1. Study Identification
Unique Protocol Identification Number
NCT03995485
Brief Title
KW-136 With Sofosbuvir for Chinese Adults With Chronic Hepatitis C
Acronym
KW-136_III
Official Title
Evaluation of Efficacy and Safety of KW-136 Capsule Combined With Sofosbuvir Tablet for Treatment of Adult Chronic Hepatitis C: an Open-label, Multi-center, Phase 3 Study
Study Type
Interventional
2. Study Status
Record Verification Date
June 2019
Overall Recruitment Status
Completed
Study Start Date
June 7, 2017 (Actual)
Primary Completion Date
January 25, 2018 (Actual)
Study Completion Date
March 7, 2018 (Actual)
3. Sponsor/Collaborators
Responsible Party, by Official Title
Sponsor
Name of the Sponsor
Kawin Technology Share-holding Co., Ltd.
Collaborators
KawinGreen Biotech Co., Ltd.
4. Oversight
Studies a U.S. FDA-regulated Drug Product
No
Studies a U.S. FDA-regulated Device Product
No
Data Monitoring Committee
No
5. Study Description
Brief Summary
This study aimed to confirm efficacy and safety of KW-136, an investigational anti-hepatitis C virus (HCV) drug, combined with sofosbuvir for treatment of naive and experienced adults chronically infected with HCV. Three hundred and sixty (360) non-cirrhotic and cirrhotic subjects were medicated with KW-136 60 mg daily and sofosbuvir 400 mg daily. The treatment course lasted 12 successive weeks; thereafter all the study participants entered into a 12-week treatment-free follow-up period and an additional 12-week extension treatment-free follow-up period.
Detailed Description
It is estimated that China has a population of over 10 million infected with HCV and also a highly variable HCV genotype geographic distribution. A simple, universal, non-genotype-specific treatment regimen is preferred for anti-HCV treatment in clinical practice and public health. KW-136 and sofosbuvir are potent anti-HCV agents targeting at different HCV proteins, namely, nonstructural protein 5A and 5B, respectively. The combination regimen of KW-136 and sofosbuvir is expected to completely suppress HCV replication in subjects chronically infected with HCV and achieve a sustained virologic response (SVR12), namely, HCV not detected or below a predefined limit in plasma, 12 or 24 weeks after cessation of treatment.
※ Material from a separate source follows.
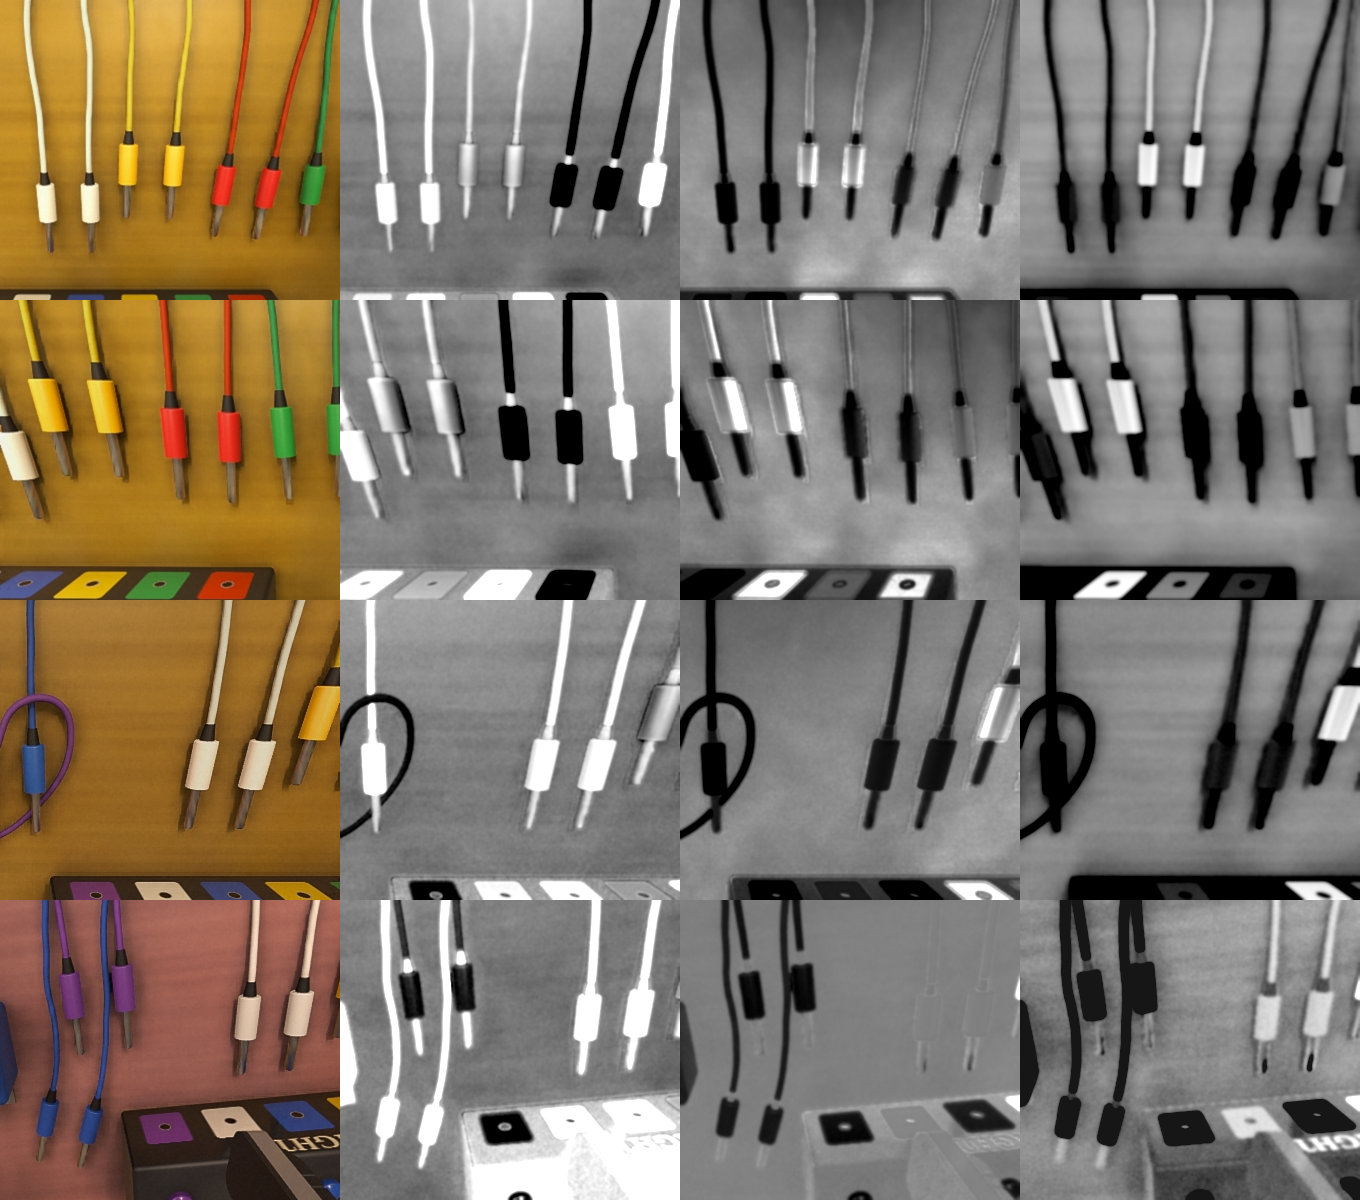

In a previous phase 2 exploratory study, an all-oral, ribavirin-free regiment of KW-136, an investigational HCV NS5A inhibitor, combined with sofosbuvir, demonstrated a ~99% SVR12 in treatment-naive adult subjects chronically infected with major genotypes of HCV found in China, including those with compensatory cirrhosis. This phase 3 study aimed to confirm the efficacy and safety of this combined regimen in a large scale of target patient population, including interferon-experienced subjects. This simple, uniform regimen is expected to be the solution to HCV eradication in China from the perspective of public health.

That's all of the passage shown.